In his preface, Anderson admits that he initially avoided taking on the Dakota War of 1862 as a younger historian because the war “is a conflict of corruption, and magnified by extreme violence in which thousands suffered on both sides (xii).” With the benefit of wisdom and perspective, Anderson produces a well-researched and readable history that avoids narratives and myth and captures historical truth.

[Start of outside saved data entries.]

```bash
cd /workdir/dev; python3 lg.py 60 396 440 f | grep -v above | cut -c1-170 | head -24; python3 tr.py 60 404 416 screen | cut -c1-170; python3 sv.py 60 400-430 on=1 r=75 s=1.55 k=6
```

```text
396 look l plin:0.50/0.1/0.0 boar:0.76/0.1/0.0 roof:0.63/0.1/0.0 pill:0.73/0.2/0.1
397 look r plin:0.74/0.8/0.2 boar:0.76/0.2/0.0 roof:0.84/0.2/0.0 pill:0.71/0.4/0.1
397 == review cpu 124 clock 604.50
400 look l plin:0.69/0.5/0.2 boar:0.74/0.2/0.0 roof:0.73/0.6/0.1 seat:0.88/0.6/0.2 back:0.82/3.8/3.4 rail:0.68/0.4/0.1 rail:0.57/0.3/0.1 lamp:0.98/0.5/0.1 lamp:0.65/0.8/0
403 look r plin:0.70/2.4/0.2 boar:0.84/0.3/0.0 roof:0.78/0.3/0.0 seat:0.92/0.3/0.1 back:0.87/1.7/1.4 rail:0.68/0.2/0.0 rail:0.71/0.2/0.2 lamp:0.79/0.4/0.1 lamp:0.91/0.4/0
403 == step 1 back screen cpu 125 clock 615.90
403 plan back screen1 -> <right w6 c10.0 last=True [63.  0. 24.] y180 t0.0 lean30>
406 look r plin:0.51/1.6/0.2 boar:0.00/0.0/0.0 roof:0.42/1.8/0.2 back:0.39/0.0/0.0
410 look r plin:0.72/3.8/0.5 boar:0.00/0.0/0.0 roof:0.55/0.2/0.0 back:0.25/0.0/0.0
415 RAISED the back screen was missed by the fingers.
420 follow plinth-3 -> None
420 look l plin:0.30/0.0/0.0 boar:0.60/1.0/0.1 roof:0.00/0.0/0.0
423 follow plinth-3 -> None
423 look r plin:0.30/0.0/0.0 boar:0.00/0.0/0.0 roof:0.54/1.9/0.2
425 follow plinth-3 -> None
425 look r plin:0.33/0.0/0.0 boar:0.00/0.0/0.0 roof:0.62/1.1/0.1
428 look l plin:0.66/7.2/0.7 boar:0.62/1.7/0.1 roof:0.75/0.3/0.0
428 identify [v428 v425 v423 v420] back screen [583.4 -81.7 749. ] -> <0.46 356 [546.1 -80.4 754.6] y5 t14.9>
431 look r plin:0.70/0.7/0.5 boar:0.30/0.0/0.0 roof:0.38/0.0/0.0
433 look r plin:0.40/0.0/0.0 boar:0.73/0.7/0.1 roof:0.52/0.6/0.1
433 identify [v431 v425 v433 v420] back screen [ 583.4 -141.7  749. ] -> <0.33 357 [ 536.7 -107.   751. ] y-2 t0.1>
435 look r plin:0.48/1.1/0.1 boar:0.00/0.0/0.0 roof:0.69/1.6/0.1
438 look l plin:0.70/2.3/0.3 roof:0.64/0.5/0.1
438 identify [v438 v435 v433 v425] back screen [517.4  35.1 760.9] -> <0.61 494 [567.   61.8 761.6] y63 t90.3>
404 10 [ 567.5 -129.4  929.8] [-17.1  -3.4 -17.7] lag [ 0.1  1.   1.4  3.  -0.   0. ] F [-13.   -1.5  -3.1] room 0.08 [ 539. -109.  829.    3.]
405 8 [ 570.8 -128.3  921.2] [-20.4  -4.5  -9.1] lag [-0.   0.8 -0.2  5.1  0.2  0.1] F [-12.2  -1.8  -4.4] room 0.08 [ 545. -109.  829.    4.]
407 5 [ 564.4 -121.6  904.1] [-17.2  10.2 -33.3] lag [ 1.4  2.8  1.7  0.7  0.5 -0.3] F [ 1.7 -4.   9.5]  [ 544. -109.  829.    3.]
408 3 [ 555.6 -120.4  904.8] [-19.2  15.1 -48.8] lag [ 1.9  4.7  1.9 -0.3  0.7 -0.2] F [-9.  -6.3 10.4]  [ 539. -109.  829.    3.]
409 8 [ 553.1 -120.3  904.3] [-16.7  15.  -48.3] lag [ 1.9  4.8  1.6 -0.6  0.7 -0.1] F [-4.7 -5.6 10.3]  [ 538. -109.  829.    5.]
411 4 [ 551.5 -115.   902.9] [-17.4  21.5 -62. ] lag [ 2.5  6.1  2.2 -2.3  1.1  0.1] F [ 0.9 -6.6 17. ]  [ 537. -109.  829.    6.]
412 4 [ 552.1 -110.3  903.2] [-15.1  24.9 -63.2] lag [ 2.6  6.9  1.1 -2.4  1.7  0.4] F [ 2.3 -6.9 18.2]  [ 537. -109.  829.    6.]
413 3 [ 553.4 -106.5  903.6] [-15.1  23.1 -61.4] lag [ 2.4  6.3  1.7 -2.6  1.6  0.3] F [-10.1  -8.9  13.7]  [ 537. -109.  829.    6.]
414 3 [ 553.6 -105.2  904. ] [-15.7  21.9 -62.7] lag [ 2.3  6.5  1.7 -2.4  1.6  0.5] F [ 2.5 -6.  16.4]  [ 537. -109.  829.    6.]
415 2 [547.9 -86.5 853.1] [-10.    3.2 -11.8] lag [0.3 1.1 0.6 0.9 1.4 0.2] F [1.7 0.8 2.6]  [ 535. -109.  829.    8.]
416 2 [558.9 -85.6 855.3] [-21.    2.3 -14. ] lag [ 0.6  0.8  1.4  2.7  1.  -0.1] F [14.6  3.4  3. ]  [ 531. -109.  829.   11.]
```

from the preface: "The effort before you is a comprehensive history of what has often been called an "outbreak" but was a bloody conflict that turned into all-out war in which almost everyone on both sides suffered terribly and few, if any, emerged as heroes. ...It resulted in the deaths of more than 600 settlers and dozens of soldiers and militiamen. .... the aftermath of the massacre involved the ethnic cleansing of 6,000 Dakota Indians from Minnesota." Many men whose names are on buildings, streets, and statues in Minnesota participated to some degree in the ethnic cleansing, including the hanging of 38 Dakota Indians in Mankato on Dec 26, 1862. (President Lincoln, already overwhelmed with the Civil War and the continuing losses suffered by the Union Army, intervened, and the number of those found guilty and headed for the gallows was whittled from 303 to 38. It's a complex story that was certainly not part of my formal education, and difficult though it is to read about ethnic cleaning and massacre of women and children, I am satisfied that now I have better understanding of this era of American history.
Well done and very readable. Helpful in understanding the plight of the Indigenous Peoples of the Midwest. Minnesota was at one time the "Wild West." My great grandparents were among the newly arrived Germans at the time of the events. They settled the lands ceded by the Dakota.